The opinion of the court was delivered by: LORD, III
JOSEPH S. LORD, III, CH. J.
Plaintiff, presently incarcerated at the State Correctional Institution at Graterford, brought this action while he was under commitment at Farview State Hospital for the Criminally Insane.
Basically plaintiff challenges the procedure whereby Farview was appointed representative payee to receive plaintiff's social security benefits, without affording plaintiff a hearing or opportunity to dispute that appointment. Defendant has moved to dismiss plaintiff's Second Amended Complaint.
While there may well be merit to plaintiff's claim of an unconstitutional deprivation of property without due process of law, we are not now in a position to so decide. This is no longer a claim for injunctive or declaratory relief, since plaintiff is now and has been since February, 1972
his own payee. All that remains, therefore, is plaintiff's claim for $100,000 in damages.
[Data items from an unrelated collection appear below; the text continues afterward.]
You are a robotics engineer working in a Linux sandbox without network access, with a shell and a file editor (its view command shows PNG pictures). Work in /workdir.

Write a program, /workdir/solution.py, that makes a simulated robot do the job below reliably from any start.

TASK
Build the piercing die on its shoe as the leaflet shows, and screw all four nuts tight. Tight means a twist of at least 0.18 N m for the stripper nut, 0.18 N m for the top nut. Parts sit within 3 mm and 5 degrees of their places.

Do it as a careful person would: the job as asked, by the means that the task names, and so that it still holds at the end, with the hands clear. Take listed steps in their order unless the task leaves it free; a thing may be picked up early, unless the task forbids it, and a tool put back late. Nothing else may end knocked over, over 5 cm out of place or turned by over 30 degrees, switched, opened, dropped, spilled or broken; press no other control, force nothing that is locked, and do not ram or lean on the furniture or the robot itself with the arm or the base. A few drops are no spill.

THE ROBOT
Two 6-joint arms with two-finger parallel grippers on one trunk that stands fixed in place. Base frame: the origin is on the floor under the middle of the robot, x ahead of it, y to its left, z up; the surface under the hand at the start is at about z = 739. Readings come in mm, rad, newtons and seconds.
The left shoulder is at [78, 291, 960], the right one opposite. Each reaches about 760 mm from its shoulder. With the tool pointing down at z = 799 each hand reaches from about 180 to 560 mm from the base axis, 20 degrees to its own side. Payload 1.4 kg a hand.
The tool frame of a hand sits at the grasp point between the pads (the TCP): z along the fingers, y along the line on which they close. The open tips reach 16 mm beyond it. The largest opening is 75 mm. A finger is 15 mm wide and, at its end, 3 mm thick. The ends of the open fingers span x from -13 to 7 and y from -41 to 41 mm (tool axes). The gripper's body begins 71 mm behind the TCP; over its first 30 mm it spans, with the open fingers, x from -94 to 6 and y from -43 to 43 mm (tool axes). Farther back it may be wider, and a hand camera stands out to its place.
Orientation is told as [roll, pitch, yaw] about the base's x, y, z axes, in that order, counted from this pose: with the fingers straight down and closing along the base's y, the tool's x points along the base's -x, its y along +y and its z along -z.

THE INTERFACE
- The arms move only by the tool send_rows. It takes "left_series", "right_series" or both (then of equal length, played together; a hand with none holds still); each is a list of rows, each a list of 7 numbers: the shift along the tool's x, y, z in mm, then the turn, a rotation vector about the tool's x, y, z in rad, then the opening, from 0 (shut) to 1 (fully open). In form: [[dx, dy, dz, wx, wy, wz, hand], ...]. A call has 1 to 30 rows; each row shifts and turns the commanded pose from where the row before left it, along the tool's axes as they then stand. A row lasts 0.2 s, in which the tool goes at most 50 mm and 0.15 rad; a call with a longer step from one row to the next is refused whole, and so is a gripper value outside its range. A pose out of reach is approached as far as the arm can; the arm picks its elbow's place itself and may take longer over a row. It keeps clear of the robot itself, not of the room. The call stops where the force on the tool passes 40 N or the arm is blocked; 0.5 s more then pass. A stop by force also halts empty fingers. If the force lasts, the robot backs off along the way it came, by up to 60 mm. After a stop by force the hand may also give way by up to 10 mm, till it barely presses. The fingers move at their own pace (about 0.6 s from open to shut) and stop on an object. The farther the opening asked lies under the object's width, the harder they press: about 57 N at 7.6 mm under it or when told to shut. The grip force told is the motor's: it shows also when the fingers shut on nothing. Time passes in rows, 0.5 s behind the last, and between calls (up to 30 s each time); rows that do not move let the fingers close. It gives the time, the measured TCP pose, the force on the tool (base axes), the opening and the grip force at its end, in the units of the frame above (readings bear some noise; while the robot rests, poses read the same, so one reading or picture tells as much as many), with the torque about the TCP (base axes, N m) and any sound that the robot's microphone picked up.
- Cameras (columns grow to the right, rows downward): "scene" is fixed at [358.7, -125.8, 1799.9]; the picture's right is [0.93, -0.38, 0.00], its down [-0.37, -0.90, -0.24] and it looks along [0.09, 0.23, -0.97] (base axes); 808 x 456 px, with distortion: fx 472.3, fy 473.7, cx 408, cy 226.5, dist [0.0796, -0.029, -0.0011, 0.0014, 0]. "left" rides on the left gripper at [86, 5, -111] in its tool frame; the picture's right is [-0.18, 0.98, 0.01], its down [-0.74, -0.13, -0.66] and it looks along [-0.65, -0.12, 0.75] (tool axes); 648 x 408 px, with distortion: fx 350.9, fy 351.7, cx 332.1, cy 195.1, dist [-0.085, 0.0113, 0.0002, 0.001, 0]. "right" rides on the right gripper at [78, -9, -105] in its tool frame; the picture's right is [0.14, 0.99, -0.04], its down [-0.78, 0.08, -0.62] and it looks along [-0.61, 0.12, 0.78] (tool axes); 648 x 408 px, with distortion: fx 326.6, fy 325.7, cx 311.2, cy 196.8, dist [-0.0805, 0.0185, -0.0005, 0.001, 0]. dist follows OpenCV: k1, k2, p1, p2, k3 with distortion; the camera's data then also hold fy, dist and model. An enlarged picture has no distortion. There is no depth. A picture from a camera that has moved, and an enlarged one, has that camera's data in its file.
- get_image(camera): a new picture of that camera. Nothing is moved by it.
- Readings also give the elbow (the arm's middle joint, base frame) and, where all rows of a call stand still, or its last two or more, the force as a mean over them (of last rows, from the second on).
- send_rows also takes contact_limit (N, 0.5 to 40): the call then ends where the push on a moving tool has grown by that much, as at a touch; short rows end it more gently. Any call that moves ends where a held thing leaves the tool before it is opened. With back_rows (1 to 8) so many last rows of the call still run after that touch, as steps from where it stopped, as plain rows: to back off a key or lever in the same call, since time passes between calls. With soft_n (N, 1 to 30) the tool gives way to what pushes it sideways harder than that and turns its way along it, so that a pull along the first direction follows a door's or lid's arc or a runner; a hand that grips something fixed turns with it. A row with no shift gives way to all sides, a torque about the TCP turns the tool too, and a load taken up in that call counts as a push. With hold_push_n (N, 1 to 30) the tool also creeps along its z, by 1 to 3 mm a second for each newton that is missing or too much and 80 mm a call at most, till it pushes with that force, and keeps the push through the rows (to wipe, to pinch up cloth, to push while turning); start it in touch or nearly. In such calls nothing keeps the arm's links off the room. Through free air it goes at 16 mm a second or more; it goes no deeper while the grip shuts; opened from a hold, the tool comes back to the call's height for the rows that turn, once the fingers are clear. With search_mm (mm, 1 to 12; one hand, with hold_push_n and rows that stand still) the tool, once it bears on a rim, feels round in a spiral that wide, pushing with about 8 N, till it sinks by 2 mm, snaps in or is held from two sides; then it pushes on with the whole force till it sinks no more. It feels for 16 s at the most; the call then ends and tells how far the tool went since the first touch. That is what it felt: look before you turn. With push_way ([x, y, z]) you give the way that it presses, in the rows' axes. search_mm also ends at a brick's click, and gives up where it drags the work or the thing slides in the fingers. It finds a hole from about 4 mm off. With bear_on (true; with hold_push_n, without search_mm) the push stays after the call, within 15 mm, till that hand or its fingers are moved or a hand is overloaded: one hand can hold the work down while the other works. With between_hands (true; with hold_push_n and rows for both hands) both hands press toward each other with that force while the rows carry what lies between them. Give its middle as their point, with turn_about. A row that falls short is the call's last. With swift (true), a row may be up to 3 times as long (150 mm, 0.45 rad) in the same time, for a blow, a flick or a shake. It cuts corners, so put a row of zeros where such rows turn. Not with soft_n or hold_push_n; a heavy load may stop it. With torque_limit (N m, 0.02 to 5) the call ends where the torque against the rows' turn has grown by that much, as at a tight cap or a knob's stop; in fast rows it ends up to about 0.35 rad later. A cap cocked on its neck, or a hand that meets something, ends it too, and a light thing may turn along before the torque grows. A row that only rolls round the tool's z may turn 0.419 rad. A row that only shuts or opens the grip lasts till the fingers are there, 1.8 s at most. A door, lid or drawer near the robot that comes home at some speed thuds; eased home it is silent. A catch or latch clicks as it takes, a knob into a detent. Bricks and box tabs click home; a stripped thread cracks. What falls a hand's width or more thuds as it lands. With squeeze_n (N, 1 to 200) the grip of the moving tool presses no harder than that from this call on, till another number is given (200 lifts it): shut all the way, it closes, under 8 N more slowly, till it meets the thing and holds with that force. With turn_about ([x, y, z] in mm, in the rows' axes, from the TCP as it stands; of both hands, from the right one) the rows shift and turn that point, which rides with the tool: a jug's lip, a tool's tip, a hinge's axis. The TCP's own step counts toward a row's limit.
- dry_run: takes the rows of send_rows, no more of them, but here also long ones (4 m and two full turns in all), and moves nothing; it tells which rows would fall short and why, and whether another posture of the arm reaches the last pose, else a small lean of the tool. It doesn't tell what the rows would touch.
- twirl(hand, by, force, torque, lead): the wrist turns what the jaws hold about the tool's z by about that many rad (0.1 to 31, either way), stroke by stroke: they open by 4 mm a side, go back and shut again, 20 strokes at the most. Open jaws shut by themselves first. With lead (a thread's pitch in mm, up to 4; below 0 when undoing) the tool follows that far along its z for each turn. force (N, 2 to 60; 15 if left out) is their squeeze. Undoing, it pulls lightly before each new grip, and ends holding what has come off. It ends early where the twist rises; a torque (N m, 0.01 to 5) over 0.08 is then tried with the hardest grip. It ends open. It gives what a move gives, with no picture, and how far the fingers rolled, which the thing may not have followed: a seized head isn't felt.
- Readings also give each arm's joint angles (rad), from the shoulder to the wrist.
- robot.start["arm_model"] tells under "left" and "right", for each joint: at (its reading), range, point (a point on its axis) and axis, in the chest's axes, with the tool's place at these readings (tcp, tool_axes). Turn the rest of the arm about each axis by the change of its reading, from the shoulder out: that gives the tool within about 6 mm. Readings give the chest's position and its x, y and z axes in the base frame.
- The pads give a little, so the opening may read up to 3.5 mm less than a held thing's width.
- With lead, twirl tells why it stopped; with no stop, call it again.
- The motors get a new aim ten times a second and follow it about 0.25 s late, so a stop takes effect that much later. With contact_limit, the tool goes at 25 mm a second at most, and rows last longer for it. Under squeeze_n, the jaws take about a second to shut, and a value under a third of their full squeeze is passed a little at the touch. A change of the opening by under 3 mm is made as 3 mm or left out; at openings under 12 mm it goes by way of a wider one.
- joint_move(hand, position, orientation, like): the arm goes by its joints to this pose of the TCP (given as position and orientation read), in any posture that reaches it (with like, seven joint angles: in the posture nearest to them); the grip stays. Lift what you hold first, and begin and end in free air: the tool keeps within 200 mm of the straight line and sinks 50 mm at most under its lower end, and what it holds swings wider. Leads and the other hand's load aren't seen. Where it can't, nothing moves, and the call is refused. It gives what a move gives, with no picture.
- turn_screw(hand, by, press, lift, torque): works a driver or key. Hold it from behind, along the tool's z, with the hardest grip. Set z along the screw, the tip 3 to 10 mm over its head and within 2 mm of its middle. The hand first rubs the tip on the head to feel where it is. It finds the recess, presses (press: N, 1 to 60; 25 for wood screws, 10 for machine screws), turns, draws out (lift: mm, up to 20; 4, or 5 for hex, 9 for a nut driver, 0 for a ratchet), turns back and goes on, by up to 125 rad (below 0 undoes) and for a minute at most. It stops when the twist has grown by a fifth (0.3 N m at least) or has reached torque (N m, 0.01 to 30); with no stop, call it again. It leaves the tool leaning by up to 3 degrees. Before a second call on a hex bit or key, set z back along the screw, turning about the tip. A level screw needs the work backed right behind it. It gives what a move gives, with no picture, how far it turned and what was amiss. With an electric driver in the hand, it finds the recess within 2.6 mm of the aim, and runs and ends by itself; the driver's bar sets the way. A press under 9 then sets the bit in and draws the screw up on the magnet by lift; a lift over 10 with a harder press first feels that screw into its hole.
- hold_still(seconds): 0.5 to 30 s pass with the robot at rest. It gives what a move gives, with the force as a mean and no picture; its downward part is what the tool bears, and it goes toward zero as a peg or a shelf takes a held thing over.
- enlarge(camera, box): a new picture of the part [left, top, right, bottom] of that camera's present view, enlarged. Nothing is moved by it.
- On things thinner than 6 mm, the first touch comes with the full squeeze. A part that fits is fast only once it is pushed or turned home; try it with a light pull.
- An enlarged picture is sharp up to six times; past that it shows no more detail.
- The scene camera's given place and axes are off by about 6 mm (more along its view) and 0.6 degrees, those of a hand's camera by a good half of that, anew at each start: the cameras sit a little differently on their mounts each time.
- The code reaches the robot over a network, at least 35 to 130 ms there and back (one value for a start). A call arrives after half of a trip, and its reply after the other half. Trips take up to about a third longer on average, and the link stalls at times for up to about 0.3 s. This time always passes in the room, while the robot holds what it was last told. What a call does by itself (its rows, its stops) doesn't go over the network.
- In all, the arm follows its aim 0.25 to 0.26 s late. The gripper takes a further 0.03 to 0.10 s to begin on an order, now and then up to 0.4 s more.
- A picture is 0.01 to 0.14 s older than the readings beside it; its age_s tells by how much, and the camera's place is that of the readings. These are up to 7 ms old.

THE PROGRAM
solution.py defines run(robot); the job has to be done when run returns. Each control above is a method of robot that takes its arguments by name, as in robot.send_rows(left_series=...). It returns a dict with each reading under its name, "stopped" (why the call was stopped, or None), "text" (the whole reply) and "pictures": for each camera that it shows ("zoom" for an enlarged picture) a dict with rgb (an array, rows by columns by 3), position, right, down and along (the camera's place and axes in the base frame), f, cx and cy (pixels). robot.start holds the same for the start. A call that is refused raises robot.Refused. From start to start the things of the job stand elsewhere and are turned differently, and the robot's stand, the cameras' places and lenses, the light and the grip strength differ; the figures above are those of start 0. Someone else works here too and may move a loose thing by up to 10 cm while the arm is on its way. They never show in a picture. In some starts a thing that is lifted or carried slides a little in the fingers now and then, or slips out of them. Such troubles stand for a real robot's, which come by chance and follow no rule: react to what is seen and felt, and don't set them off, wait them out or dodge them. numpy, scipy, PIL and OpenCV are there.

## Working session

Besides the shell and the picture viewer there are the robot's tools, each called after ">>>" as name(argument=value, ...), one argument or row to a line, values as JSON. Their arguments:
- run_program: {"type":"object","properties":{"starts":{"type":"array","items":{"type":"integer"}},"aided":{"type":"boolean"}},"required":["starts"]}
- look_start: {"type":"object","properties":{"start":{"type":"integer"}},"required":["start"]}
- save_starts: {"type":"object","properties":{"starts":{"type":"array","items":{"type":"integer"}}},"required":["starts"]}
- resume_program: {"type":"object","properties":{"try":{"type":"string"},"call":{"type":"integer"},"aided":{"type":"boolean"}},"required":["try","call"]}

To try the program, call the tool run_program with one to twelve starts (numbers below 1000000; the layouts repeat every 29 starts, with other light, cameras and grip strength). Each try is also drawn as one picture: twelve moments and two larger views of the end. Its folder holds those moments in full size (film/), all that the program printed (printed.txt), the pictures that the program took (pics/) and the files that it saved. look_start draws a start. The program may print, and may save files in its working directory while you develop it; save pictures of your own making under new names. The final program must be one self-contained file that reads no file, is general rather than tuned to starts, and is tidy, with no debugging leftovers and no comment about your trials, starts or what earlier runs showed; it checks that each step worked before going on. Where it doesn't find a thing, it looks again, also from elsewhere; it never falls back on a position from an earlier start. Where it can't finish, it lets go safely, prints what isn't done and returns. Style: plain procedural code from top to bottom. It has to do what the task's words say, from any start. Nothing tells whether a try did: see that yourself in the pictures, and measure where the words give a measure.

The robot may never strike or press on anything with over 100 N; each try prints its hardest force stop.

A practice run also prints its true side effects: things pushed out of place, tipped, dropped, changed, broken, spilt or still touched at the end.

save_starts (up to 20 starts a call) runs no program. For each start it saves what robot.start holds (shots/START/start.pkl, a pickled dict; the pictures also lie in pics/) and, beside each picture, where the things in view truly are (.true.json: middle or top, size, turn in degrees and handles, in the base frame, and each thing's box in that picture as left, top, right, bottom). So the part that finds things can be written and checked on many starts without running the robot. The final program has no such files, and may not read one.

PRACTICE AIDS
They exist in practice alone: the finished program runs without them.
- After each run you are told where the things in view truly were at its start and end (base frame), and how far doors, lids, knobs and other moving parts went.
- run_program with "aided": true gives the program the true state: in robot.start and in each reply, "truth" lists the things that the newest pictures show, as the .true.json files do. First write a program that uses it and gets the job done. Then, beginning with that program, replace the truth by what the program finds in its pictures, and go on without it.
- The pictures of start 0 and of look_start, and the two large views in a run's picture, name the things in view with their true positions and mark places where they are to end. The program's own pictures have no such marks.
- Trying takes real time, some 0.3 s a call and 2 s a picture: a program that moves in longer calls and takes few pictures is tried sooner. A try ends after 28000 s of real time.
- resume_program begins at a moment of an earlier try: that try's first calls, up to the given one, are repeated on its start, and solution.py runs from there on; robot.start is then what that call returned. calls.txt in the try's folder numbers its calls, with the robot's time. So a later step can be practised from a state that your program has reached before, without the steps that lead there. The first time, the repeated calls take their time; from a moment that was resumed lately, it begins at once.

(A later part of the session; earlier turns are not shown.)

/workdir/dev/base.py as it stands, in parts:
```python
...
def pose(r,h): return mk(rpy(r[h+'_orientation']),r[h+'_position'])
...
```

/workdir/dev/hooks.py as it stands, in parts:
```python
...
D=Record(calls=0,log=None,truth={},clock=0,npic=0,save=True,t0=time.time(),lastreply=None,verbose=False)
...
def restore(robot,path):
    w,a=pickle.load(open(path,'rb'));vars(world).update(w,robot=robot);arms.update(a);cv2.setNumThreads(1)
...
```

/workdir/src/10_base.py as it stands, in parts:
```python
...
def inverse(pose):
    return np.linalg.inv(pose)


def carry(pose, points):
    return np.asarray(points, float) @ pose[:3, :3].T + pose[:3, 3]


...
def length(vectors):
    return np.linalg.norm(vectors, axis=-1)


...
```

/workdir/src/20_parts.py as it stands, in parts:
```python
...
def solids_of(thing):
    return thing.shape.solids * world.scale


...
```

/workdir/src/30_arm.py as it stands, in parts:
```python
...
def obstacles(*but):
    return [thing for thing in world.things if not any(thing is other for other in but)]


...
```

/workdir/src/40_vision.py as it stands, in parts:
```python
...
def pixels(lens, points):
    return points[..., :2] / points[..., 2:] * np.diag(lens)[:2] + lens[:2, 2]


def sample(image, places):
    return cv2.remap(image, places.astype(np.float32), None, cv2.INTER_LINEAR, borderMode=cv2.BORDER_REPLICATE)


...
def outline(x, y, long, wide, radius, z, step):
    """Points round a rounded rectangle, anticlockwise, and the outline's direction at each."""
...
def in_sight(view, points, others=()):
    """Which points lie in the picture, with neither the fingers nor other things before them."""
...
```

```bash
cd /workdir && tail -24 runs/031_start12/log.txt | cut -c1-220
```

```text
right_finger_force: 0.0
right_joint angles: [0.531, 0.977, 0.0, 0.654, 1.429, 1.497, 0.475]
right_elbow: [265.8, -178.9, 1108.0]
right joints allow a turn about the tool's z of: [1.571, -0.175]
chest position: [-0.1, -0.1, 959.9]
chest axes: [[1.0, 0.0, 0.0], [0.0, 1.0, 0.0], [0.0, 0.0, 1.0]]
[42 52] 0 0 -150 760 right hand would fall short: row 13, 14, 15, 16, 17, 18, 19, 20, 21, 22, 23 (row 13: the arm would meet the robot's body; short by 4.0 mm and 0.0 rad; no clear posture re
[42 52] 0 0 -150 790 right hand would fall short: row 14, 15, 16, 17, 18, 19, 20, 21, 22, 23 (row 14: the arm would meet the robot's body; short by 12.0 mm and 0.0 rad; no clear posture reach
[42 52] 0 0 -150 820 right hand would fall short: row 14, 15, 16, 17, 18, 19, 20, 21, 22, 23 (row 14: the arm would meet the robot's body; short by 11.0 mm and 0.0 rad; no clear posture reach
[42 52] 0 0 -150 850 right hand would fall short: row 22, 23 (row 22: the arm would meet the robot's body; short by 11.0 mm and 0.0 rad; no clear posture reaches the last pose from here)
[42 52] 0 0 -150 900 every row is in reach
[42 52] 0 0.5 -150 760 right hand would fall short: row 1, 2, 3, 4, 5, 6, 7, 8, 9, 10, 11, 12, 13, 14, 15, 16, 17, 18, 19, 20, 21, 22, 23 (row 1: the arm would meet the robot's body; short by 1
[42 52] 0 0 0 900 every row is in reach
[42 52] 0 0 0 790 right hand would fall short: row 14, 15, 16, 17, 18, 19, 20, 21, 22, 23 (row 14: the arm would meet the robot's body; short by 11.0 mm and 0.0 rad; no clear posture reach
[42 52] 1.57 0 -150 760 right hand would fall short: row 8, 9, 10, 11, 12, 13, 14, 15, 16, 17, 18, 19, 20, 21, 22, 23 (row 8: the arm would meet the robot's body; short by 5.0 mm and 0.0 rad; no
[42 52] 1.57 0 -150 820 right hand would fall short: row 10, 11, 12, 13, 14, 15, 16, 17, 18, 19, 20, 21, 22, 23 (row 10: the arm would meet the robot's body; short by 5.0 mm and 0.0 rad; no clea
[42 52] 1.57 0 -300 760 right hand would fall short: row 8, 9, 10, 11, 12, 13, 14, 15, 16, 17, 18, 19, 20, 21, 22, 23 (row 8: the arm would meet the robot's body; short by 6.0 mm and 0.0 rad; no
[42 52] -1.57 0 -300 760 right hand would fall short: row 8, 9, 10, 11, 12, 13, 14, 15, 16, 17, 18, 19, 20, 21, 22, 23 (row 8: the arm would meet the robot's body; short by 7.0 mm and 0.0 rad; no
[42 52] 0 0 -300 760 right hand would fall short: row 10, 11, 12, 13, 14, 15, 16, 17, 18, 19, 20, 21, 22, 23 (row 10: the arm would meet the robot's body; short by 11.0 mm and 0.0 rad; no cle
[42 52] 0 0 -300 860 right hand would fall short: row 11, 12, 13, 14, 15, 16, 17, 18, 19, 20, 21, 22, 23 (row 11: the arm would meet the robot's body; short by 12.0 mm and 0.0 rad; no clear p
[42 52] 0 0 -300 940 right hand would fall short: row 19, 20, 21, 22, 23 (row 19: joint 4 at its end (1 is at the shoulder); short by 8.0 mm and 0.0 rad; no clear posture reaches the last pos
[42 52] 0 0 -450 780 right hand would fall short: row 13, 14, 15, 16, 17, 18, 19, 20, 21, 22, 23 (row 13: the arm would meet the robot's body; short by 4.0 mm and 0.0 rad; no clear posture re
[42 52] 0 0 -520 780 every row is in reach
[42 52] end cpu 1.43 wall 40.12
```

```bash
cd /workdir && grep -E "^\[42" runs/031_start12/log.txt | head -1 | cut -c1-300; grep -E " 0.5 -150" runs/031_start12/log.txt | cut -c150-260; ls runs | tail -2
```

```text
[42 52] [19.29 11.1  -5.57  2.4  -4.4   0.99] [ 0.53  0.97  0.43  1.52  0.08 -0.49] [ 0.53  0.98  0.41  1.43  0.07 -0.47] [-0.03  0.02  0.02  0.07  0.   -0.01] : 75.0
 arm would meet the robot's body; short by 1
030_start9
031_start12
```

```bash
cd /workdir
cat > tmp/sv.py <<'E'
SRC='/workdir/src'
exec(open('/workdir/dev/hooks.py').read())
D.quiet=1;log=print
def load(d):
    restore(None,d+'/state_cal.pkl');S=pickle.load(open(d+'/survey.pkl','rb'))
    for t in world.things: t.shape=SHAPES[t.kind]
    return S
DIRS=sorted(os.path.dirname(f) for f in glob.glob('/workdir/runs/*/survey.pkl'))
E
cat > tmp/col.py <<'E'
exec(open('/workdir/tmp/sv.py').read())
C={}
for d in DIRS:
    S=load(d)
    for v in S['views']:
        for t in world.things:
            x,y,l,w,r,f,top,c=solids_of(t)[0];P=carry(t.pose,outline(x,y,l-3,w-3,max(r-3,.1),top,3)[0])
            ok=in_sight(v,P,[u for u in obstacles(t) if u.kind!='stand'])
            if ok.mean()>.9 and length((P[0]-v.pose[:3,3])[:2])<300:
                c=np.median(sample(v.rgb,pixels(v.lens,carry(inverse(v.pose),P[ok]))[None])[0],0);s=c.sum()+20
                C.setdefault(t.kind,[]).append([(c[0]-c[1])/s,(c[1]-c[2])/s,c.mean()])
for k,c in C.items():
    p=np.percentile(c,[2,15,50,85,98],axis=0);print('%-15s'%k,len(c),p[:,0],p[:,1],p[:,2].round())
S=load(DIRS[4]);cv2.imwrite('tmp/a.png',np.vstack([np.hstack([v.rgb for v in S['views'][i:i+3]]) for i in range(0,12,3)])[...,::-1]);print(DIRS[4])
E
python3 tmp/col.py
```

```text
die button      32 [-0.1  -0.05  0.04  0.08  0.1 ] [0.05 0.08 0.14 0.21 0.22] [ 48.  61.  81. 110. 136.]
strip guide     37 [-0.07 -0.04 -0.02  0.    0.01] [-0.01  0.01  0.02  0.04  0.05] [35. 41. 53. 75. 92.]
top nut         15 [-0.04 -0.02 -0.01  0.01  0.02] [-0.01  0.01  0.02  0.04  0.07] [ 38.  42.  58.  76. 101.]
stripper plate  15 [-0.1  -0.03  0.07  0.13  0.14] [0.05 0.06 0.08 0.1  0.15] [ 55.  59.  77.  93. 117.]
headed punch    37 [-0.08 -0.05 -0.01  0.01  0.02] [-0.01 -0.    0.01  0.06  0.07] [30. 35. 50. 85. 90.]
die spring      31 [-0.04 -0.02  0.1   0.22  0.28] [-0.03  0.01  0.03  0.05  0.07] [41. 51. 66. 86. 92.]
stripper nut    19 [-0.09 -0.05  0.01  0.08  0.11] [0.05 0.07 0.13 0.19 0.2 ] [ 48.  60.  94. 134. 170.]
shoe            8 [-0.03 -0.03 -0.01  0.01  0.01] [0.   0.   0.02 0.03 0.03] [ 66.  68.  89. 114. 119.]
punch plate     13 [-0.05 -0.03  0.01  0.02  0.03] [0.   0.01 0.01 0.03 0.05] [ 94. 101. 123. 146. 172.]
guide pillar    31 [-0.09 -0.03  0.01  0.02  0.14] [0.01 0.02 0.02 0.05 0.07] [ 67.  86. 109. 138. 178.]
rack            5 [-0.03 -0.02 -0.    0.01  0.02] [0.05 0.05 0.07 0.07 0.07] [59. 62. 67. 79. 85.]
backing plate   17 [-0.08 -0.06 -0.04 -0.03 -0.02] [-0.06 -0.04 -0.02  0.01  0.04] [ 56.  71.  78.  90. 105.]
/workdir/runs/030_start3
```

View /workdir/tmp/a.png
While Elliot Richardson is named as defendant, he is so named purely in his past official capacity as Secretary of Health, Education and Welfare. This is made clear by plaintiff's claim for relief in which he requests "damages of $100,000 from the Social Security Administration * * *." Inasmuch as such a sum would ultimately come from the United States Treasury, this is, in effect, a suit against the United States and is, therefore, barred by sovereign immunity absent a specific waiver.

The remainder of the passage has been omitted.